As the accuracy metrics, the Dice similarity coefficient (DSC), average symmetric surface distance (ASSD [mm]) and surface distance deviation (SDD [mm]) between the predicted mask and the ground truth mask were employed. Assume A and B are two masks, these metrics are given by (1), (2) and (3), where S(A) and S(B) are the surface points of A and B, respectively, and d(a, S(B)) is the minimum Euclidian distance between the point a and the points on the surface S(B). We perform 5-fold cross-validation on 300 data sets, but due to limited time, only one-fold has finished at the time of submission. The result is shown in Table 2. Figure 2 shows the results with voxel-based rendering from three examples in the evaluation dataset. Figure 3 shows the segmentation results on CT slices.

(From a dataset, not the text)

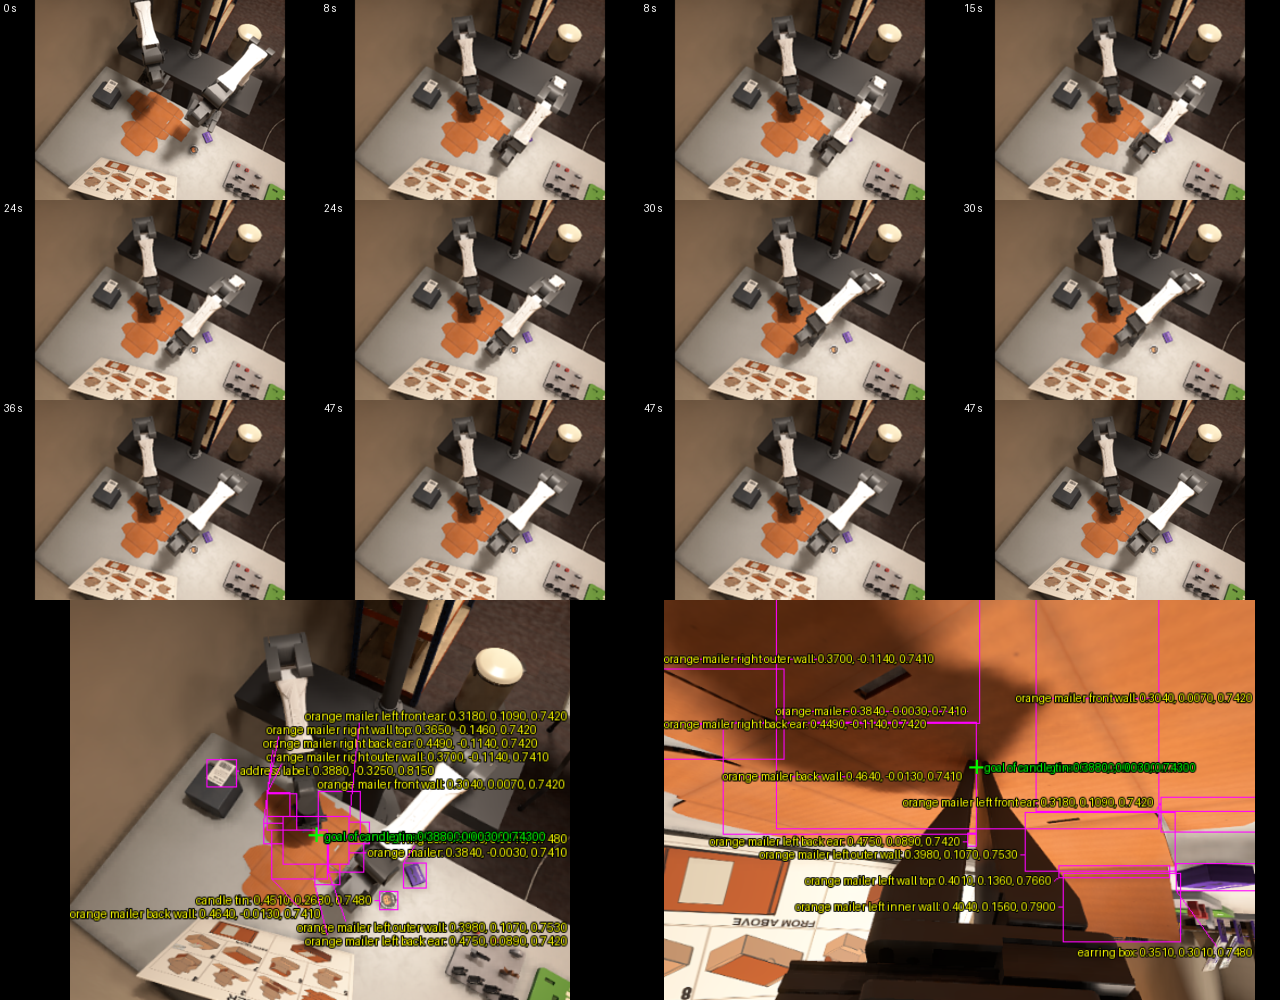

$${\text{DSC}} = \frac{{2\left( {A \cap B} \right)}}{A + B}$$

(1)

$${\text{ASSD}} = \frac{1}{{\left| {S\left( A \right)} \right| + \left| {S\left( B \right)} \right|}} \times \left( {\sum\nolimits_{a \in S\left( A \right)} {d\left( {a,S\left( B \right)} \right)} + \sum\nolimits_{b \in S\left( B \right)} {d\left( {b,S\left( A \right)} \right)} } \right)$$

(2)

$${\text{SDD}} = \sqrt {\frac{1}{{\left| {S\left( A \right)} \right| + \left| {S\left( B \right)} \right|}} \times \left( {\sum\nolimits_{a \in S\left( A \right)} {\left( {d\left( {a,S\left( B \right)} \right) - {\text{ASSD}}} \right)^{2} } + \sum\nolimits_{b \in S\left( B \right)} {\left( {d\left( {b,S\left( A \right)} \right) - {\text{ASSD}}} \right)^{2} } } \right)}$$

(3)

Table 2. Dice comparison on three structures

Fig. 2.

Segmentation results with voxel-based rendering from three examples in the evaluation dataset. For each example, the ground truth and the segmentation results are given for visual comparison. (yellow: cysts, red: kidney, brown: tumor) (Color figure online)

Fig. 3.

Segmentation results on CT slices. The two rows are the ground truth and segmentation results of our method. (yellow: cysts, red: kidney, brown: tumor) (Color figure online)

4 Discussion and Conclusion

We propose a three-step automatic segmentation method for kidney, tumor and cysts based on 3D U-Net. The results show that the average dice of our method for kidney, tumor and cysts is about 0.93,0.57,0.73. According to the final result, the average Dice, Surface Dice and Tumor Dice are respectively 0.781, 0.618, 0.660. The results show that the accuracy of our method on kidney is better than that of tumor and cysts. The region of the kidney can be accurately identified, but the accuracy of tumor and cysts is not satisfactory. As limited by the competition time, the neural network requires more time to be fully trained. Future work will focus on promoting accuracy of our method on the tumors and cysts.